Je ne sais pas si je vous avais parlé de la ferveur des martiniquais. L’église affiche plus que complet les dimanches matins. Au point que les fidèles suivent l’office sur le parvis de l’église ! Les plus beaux habits et chapeaux sont de mise , l’ensemble est coloré et gai. Pas du tout ce que nous aurons ressenti à Ste Lucie. En effet
ce lundi 30 janvier avons quitté Rodney Bay pour revenir à l’Anse Mitan. Une navigation menée tambour battant à plus de 7 nœuds au bon plein avec une houle souvent forte et deux bords dans la baie de Fort-de-France pour l’arrivée en fin d’après-midi. Nous sommes contents de retrouver la souriante Martinique. Notre séjour à Ste Lucie ne nous laissera pas un souvenir impérissable. Le mouillage de Rodney Bay est bruyant à souhait de jour comme de nuit. Les St Luciens et Ste Luciennes ne respirent pas la joie de vivre et sont agacés par les touristes (ce que nous comprenons tout à fait) et le montrent. Ils sont plutôt désagréables et ‘piégeants’ même pour les péquins de bonne foi comme nous pensons l’être. Si nous avons le malheur de ne pas acheter légumes et fruits en traversant des rues où abondent les vendeurs de rue, les insultes ne sont pas loin. Nous avons effectué un tour de l‘ile en bus. Les paysages sont bien différents entre la côte au vent et celle sous le vent, et l’intérieur. On passe de la rainforest à l’herbe sèche et aux arbustes maigrichons. Les villages sont assez pauvres, les maisons délabrées à l’exception de quelques-unes qui sont de véritables immeubles.

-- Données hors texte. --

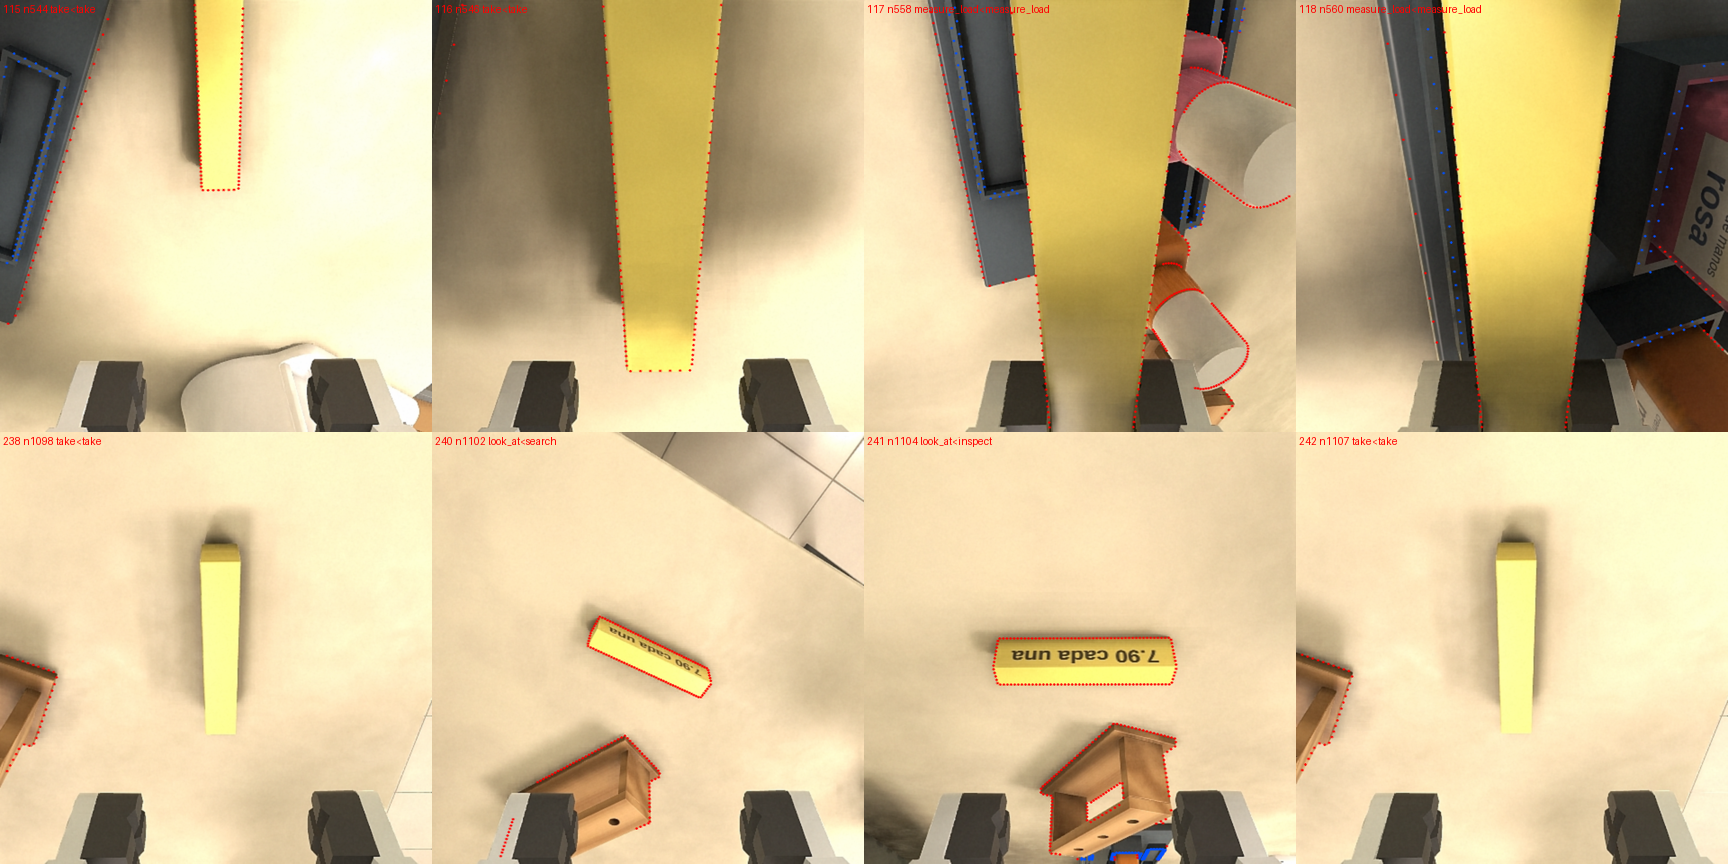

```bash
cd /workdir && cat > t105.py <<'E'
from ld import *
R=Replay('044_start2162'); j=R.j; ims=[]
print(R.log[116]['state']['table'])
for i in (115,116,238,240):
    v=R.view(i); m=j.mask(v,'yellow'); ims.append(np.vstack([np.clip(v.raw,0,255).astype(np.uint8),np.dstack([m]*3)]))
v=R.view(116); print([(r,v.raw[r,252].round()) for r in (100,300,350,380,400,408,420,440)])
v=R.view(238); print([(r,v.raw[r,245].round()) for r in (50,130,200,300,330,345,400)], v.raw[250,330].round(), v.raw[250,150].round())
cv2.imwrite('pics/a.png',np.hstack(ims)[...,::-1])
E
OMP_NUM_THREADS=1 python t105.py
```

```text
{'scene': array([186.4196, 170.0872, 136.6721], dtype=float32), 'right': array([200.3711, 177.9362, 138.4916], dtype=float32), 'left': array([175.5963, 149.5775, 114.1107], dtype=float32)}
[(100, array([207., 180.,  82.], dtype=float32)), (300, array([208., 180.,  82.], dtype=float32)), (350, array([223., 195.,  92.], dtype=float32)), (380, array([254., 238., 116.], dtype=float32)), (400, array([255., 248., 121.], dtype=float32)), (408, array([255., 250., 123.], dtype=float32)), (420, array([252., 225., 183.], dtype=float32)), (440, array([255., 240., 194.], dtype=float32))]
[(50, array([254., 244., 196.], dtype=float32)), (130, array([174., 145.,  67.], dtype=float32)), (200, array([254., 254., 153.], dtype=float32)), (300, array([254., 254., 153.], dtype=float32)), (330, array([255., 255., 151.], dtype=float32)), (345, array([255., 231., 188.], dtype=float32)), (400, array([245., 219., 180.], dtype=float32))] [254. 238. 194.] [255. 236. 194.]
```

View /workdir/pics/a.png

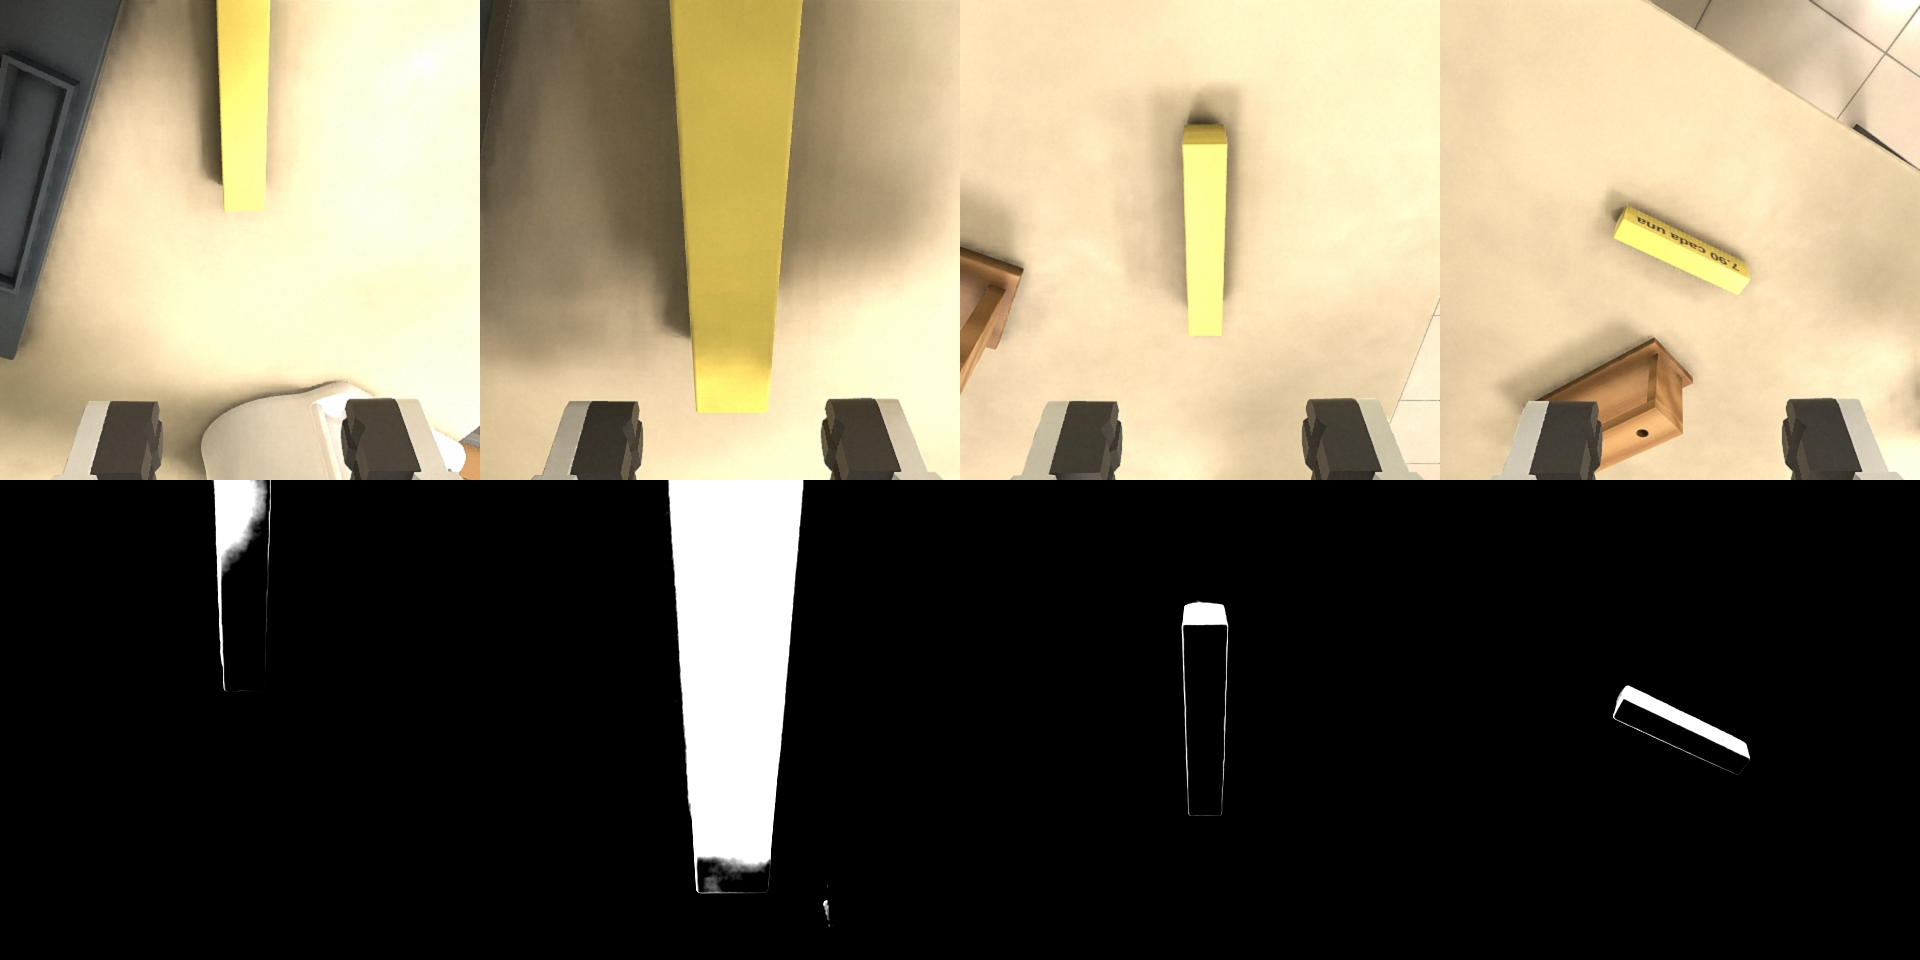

Ma voisine de bus explique l’ambiance morose et le manque de joie de vivre par la période d’élections qui vient de s’achever et l’absence de perspective d’un avenir bien meilleur. Les temps sont durs ; le parti au pouvoir (labour) a fait des promesses mais les jeunes sont trop délaissés et les opportunités faibles. Le contraste entre richesse et pauvreté est indécent sur un si petit territoire et avoir comme seul futur de gagner sa vie en étant l’esclave des touristes ne fait pas rêver. De plus, la proximité de la Martinique où le niveau de vie est si supérieur n’arrange rien. Dans chaque famille, un membre est expatrié et subventionne les autres ; merci Western Union. Ici la misère ne semble pas moins pénible même si le soleil est au rendez-vous. N’ayant rien à offrir ni à faire ici, ce soir nous sommes mouillés à l’Anse Mitan. Retrouvons Athos et Kéa dans quelques jours nous poursuivrons notre route vers le Nord.
Entre temps nous organisons notre retour à terre, inscription des enfants dans leurs écoles respectives ; etc La vente de Taugl ne s’annonce pas aisée.